I hate unsolicited online advice. People aren’t on the buy nothing group because they don’t understand a market economy and have never heard of Amazon.
Besides all these behaviors, my biggest pet peeve is when someone writes a post that makes a valid point, and the first comment is someone correcting their spelling.
We have this post:
The first comment: “*brakes..”
This is not helpful. This correction does not help the flow of traffic.
Then the other unhelpful comments are things like: “Seems like you’re the problem here. Big and slow = annoying as hell on the road.”
The poster takes it well and says, “I understand that! But unfortunately I do exist, and because I’m big, if you drive into my path it will be a BIG smash.”

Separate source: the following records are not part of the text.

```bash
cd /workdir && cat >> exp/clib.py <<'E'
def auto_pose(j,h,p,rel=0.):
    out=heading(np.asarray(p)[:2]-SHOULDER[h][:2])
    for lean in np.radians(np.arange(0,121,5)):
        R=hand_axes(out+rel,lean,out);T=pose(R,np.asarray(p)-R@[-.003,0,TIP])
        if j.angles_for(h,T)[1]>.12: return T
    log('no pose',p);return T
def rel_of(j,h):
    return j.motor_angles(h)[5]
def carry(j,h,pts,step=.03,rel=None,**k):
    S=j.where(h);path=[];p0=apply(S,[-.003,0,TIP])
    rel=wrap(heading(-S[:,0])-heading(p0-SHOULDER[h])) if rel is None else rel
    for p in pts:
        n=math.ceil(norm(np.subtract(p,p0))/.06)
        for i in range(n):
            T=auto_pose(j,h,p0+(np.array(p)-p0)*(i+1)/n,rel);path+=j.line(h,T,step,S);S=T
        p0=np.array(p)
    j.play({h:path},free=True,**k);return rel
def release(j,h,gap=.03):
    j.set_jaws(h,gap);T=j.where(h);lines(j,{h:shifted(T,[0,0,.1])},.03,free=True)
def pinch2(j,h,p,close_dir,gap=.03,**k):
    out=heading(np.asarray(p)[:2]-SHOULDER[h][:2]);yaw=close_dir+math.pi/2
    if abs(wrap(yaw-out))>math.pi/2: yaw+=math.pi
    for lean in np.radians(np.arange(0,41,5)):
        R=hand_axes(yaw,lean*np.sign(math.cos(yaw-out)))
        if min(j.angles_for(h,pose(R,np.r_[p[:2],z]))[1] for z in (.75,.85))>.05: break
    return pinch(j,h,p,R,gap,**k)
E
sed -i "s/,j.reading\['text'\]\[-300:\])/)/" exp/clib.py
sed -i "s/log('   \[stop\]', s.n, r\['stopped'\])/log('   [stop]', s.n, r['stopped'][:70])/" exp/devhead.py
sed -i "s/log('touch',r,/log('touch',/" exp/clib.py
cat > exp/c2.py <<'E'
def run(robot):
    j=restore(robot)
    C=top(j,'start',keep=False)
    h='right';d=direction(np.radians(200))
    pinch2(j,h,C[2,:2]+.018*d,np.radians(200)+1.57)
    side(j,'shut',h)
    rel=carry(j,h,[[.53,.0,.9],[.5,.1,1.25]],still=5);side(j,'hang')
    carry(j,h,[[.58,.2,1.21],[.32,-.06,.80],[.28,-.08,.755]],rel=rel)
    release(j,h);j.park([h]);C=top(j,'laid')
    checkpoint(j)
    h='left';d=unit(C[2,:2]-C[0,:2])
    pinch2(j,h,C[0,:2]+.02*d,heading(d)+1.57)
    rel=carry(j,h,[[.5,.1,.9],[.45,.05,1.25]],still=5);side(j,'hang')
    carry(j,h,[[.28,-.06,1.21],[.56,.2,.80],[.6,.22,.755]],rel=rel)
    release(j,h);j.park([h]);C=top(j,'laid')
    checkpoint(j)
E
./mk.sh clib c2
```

Good for the poster for being magnanimous. I would have curled in a ball and cried because someone thinks I’m not suited for this world, and that people who want to illegally pass on the left while speeding are more important than me. Then I would fantasize about sneaking into the commenter’s yard and stealing samples of their dog feces, and when I hand them over to the Italian police, I would say I had found the world’s largest mound of diarrhea right in front of the precinct (stazione di polizia), and whoever owns this dog deserves the biggest fine.